Hoping to put more cards in the hands of gamers rather than cryptocurrency miners, NVIDIA announced its LHR program in mid-May of 2021. This program means that newly manufactured RTX 3080, RTX 3070, and RTX 3060 Ti graphics cards can detect when they’re being used for Ethereum cryptocurrency mining. When that happens, the cards deliberately reduce their speed (hash rate) for solving Ethereum-related math problems by about 50%. Since these RTX cards originally launched without a reduced hash rate, the newer LHR models will be labeled as such on the box and in product listings.

The LHR program makes these cards less useful to miners, but NVIDIA isn’t leaving miners out in the cold. To accommodate the mining frenzy, NVIDIA also announced GPU models specifically for the cryptocurrency market that could also reduce demand for regular consumer cards.

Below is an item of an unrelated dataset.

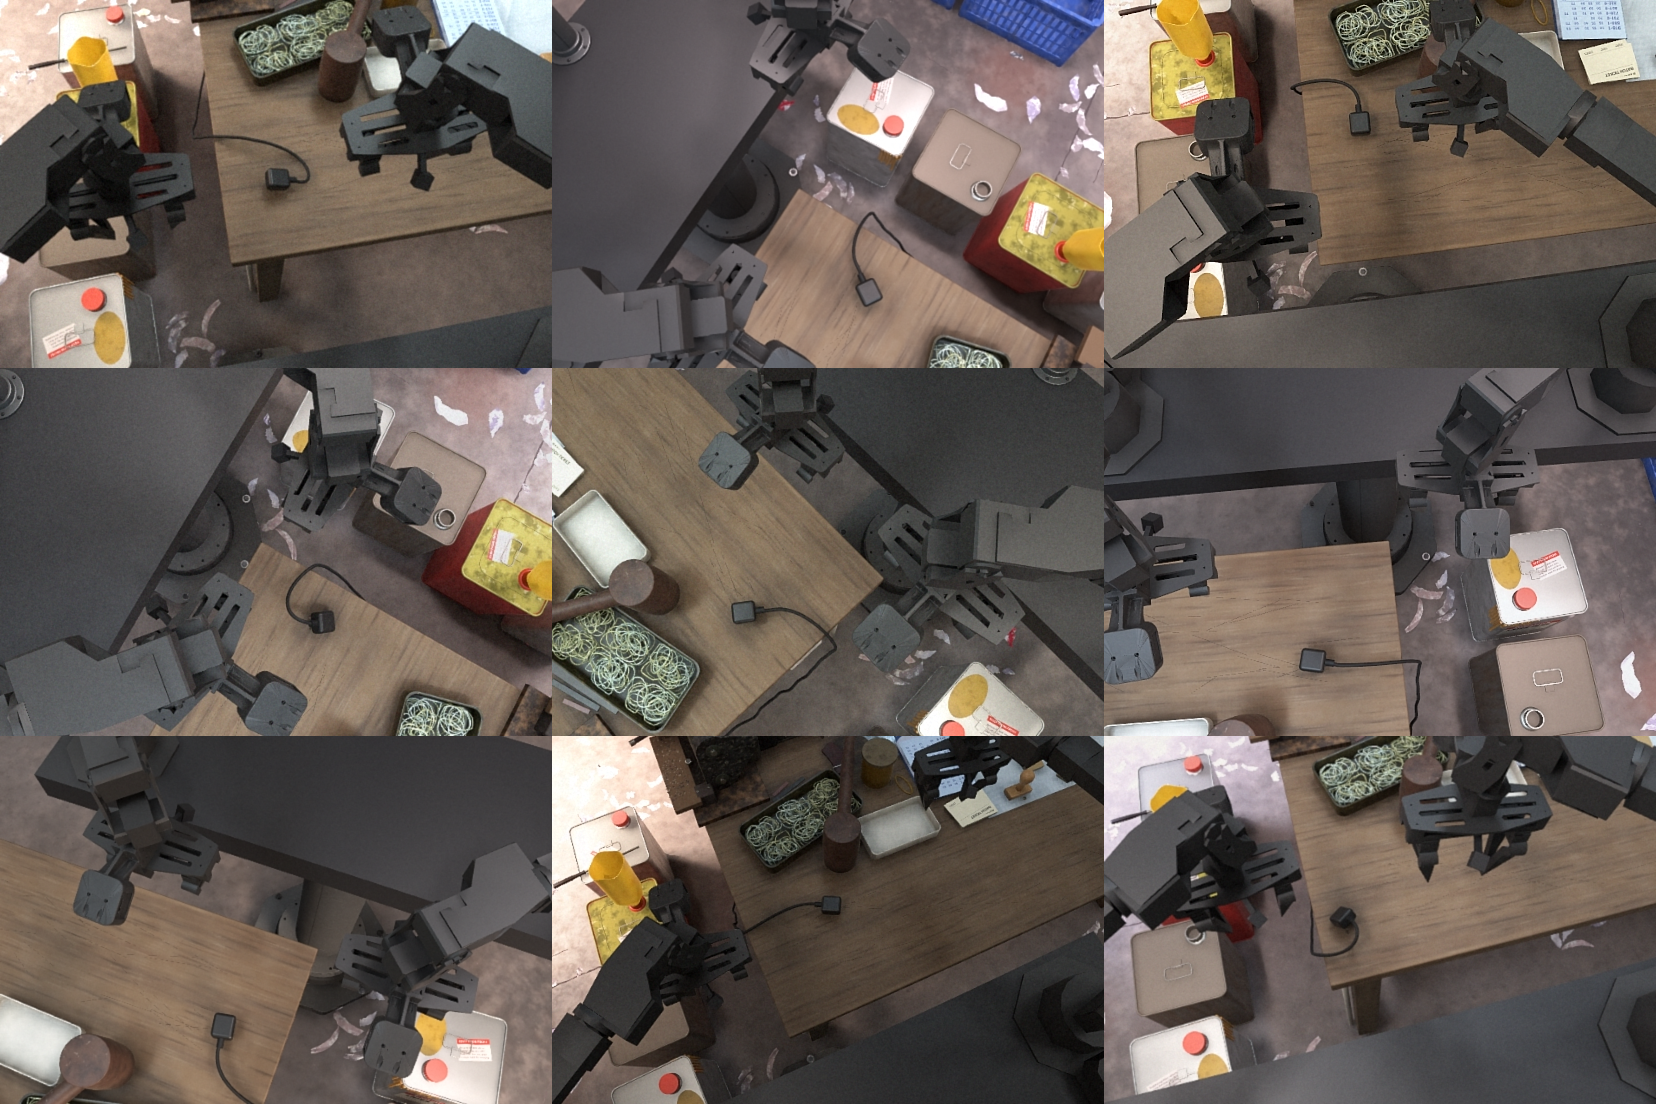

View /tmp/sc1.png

NVIDIA says that gaming performance won’t be affected with LHR cards, as it’s only designed to slow down Ethereum workloads. Ethereum is a popular currency and there are many Ethereum-based projects and clones out there. But Ethereum isn’t the only type of coin putting stress on GPU demand. Dogecoin, for example, is not based on Ethereum. Presumably, an LHR graphics card wouldn’t detect its mining.

Even if it does reduce demand by miners, it’s not clear whether the LHR program will bring graphics cards back to store shelves. The RTX 3060 with anti-mining protections still sold out quickly when it was released earlier this year. There’s no reason to think that the same won’t hold true with NVIDIA’s other RTX cards, especially if there’s a lot of pent-up demand from gamers.

Nevertheless, LHR is a step in the right direction and will hopefully make graphics cards more easily obtainable.

That’s assuming, of course, that NVIDIA doesn’t shoot itself in the foot again and release a software update that kills the anti-Ethereum mining protections.